EdW ( ) posted Thu, 17 January 2002 at 7:08 PM

Scaling the items is by far the easiest way to do this. It works for having a figure pick up or set down an object. Ed


shadownet ( ) posted Fri, 18 January 2002 at 8:03 PM

Here is another trick along these line. Use a second figure, duplicate of the first but invisible and parent the clothing to it (visible) Match poses for both up to the point that you want the clothing to come off, than freeze the invisible figure but continue to move the clothing so that it matches up with the visible figure as it discards to the floor or whatever. You can now have your visible figure turn cartwheels butt naked it you like and the article of conforming clothing will stay put on the floor where it lays.

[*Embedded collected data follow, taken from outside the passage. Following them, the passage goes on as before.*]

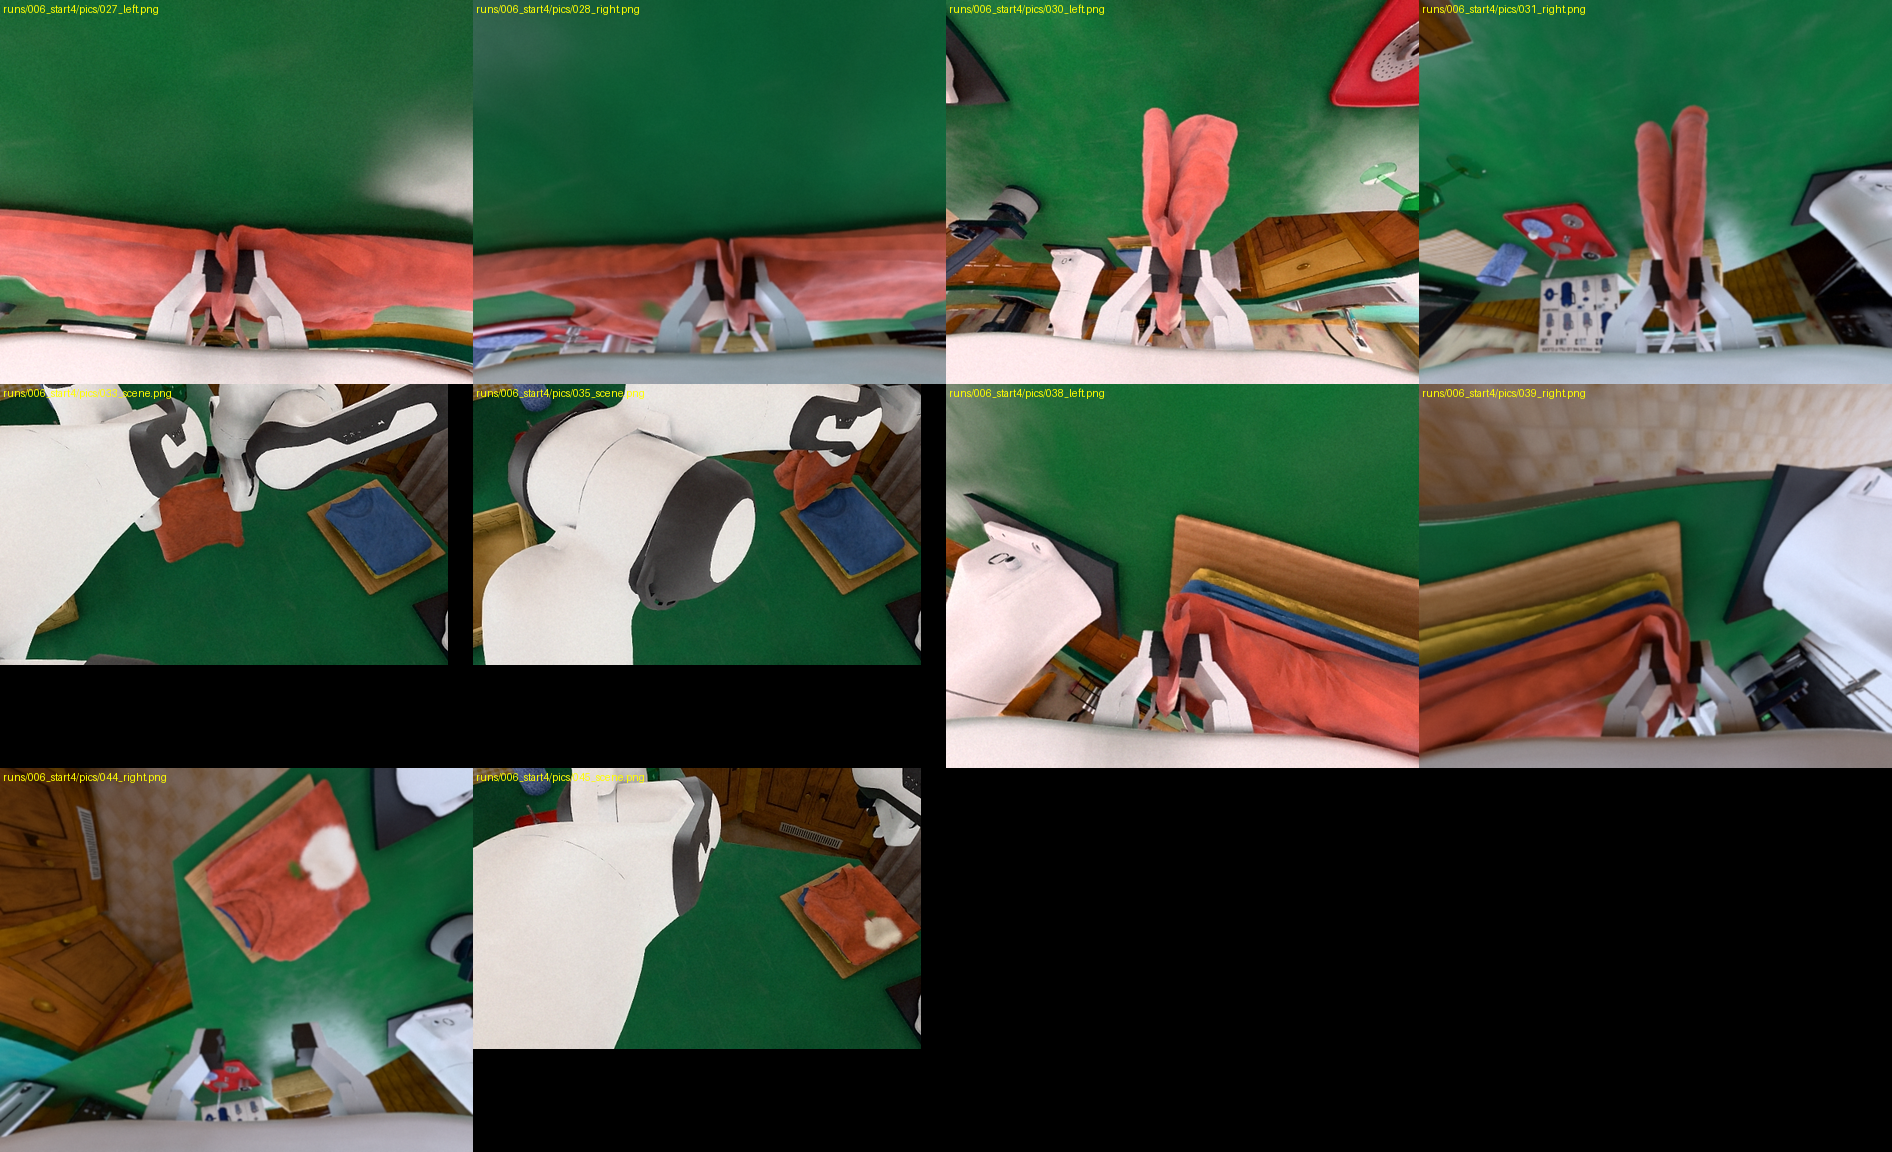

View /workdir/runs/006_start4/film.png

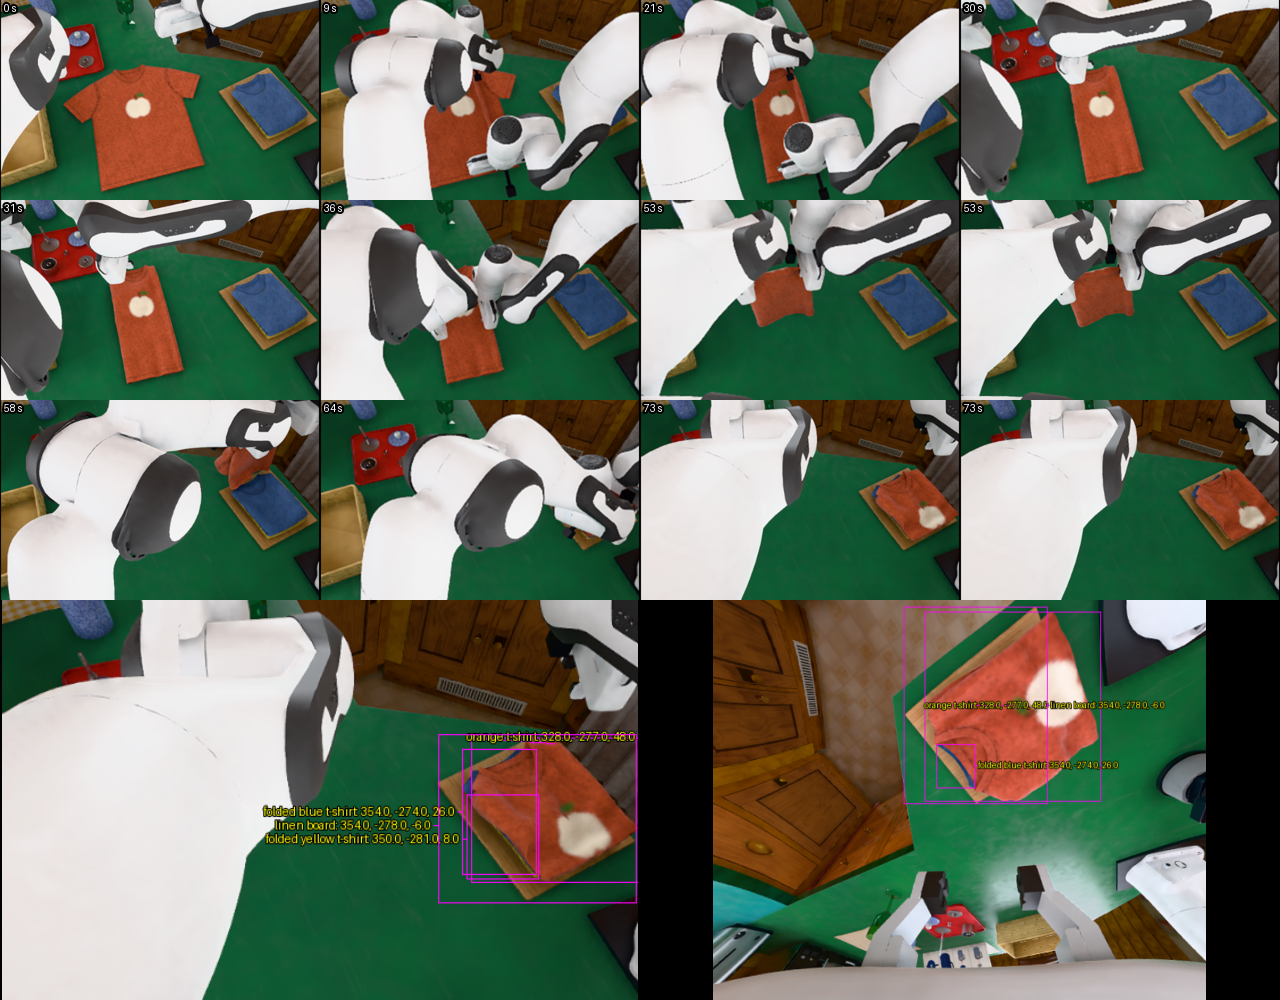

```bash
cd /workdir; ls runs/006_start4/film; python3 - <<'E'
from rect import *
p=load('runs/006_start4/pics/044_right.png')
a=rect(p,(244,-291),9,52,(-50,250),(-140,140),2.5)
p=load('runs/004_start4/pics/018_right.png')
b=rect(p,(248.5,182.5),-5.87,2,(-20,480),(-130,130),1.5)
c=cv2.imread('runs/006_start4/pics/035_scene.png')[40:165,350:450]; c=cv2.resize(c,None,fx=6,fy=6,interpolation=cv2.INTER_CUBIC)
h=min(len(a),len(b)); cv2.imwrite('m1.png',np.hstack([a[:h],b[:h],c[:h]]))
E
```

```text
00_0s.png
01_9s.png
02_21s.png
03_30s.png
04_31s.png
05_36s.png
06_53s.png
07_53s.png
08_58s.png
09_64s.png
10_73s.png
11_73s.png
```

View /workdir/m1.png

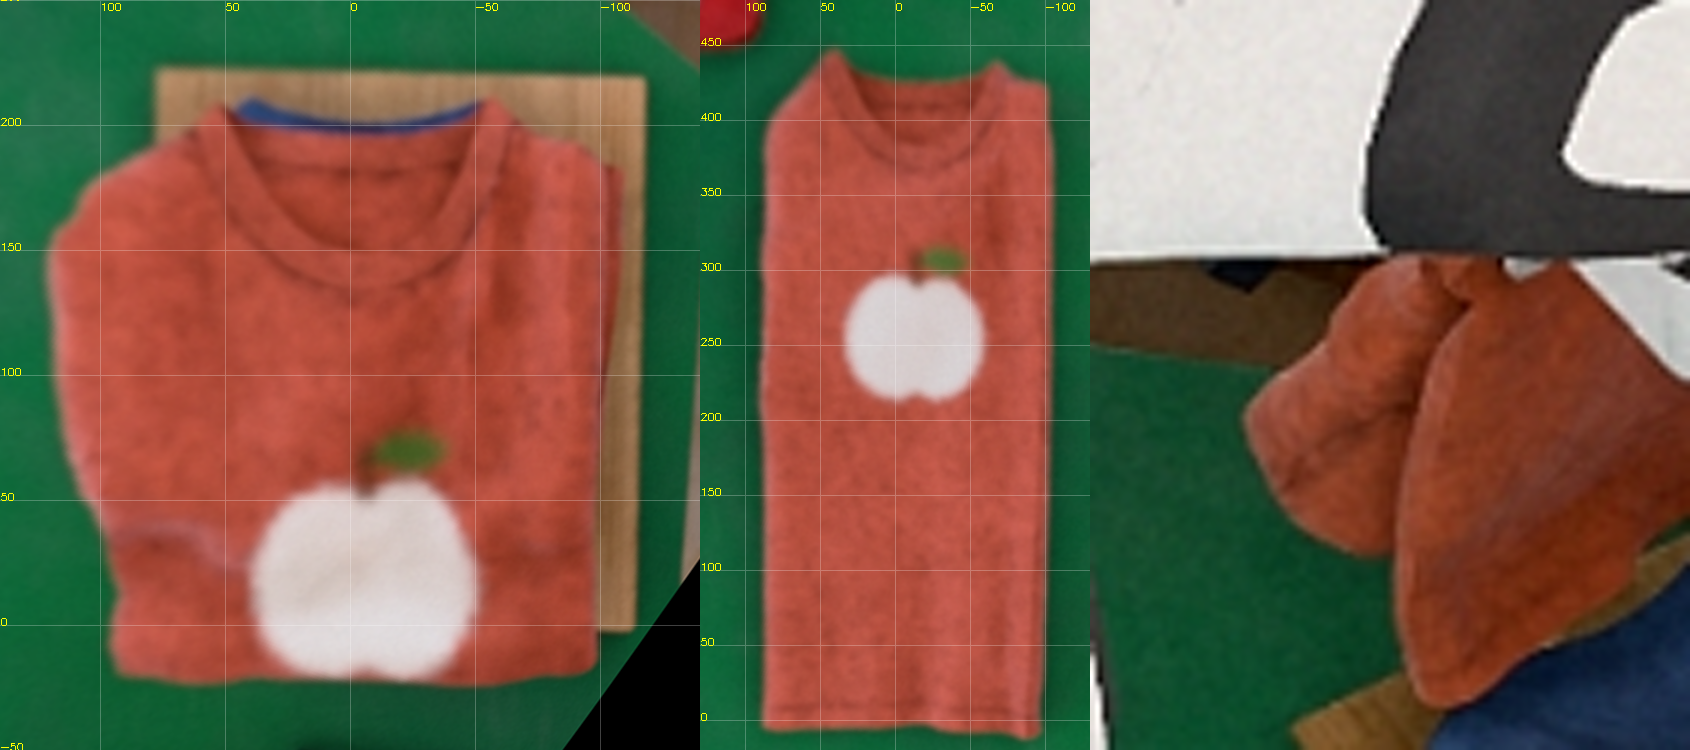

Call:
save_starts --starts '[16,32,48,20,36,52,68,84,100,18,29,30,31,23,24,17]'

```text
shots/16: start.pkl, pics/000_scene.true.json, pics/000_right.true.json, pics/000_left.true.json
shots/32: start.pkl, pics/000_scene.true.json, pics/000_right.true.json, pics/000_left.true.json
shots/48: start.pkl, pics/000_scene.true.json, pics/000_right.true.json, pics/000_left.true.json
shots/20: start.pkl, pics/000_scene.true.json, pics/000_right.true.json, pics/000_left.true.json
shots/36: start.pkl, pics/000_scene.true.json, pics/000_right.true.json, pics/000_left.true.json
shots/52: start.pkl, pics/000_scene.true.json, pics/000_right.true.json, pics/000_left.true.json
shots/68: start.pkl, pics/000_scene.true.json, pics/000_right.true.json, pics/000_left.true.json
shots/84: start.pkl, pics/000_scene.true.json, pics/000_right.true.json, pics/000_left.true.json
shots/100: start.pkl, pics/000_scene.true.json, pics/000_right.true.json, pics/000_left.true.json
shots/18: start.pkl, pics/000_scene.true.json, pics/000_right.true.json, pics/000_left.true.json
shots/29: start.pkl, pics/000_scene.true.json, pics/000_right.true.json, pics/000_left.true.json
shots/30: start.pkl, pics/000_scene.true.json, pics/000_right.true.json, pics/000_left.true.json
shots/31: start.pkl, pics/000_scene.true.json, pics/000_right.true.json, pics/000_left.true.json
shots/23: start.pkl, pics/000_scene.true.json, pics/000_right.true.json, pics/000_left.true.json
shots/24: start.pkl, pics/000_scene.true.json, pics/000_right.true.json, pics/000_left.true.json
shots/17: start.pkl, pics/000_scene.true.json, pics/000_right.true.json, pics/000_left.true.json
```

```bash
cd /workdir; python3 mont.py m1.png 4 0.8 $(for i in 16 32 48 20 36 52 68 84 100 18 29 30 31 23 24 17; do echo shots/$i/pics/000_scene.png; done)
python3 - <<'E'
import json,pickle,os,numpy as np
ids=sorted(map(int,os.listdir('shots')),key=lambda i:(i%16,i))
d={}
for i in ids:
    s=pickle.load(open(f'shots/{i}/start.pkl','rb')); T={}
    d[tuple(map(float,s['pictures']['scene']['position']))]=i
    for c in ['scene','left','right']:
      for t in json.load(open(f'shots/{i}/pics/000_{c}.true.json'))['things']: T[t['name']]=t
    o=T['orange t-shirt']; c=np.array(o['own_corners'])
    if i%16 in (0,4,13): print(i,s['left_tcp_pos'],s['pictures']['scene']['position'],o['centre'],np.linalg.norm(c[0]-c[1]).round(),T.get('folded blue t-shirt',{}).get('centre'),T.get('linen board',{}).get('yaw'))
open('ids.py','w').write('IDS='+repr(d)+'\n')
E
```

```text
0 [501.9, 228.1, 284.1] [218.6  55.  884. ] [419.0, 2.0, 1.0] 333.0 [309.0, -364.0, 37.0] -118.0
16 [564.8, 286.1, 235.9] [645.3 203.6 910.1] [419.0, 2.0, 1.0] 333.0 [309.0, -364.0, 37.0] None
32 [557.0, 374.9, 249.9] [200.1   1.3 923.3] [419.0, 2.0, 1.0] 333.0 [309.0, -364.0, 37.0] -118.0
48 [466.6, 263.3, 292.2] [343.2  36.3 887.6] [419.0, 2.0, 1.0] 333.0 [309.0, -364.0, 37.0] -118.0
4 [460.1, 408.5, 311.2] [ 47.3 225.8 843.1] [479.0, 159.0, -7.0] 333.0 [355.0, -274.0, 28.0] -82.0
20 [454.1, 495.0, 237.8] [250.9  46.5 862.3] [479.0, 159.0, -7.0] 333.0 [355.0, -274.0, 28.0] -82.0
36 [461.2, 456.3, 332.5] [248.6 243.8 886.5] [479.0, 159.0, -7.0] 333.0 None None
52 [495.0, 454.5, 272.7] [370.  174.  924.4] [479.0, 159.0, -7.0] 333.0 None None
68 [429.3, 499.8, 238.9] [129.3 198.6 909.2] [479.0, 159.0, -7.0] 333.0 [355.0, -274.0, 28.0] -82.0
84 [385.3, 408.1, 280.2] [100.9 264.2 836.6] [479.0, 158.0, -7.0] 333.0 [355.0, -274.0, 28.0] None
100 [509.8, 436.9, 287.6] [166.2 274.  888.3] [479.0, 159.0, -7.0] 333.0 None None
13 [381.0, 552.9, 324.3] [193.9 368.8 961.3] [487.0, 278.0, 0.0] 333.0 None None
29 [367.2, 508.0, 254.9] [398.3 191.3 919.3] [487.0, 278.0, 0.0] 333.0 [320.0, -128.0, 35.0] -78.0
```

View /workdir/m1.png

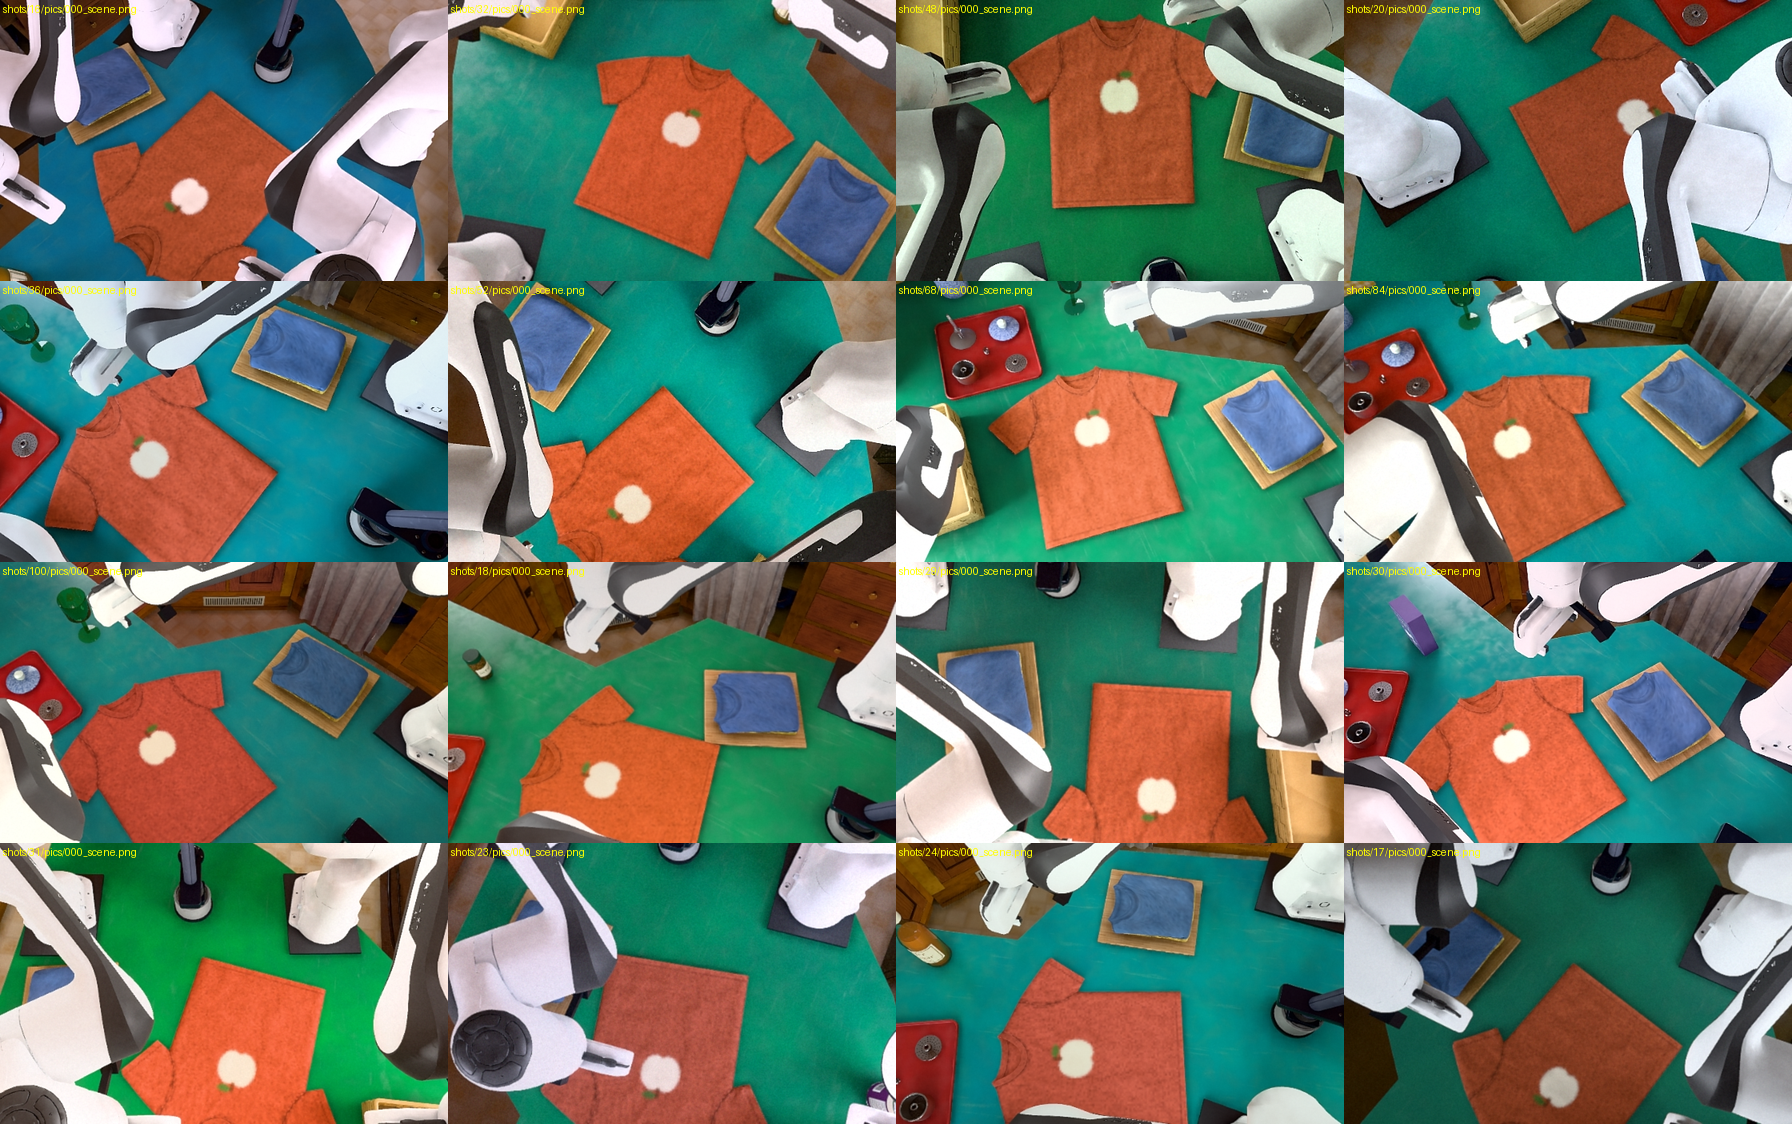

I have also done this in conjuction with what you sort of suggested, and used the dials to hide the clothes on the visible figure and make the clothing on the invisible figure visible - such as making a pair of closed pants open, etc.


doozy ( ) posted Sat, 19 January 2002 at 8:08 PM

doozy, you say you render an animation in two parts. Is there a way to couple two separate parts together? I haven't found that.<<< I'm on Mac. Open the first animation, drag and drop the second animation in. Done. Didn't someone recently say Windows was as easy to use as a Mac?


ravenfeeder ( ) posted Sat, 19 January 2002 at 8:13 PM

I use a Mac also. Didn't know about this little trick. I'll have to give it a try. And by the way, no one will ever convince me that Windows is as easy to use as a Mac. I've worked with both.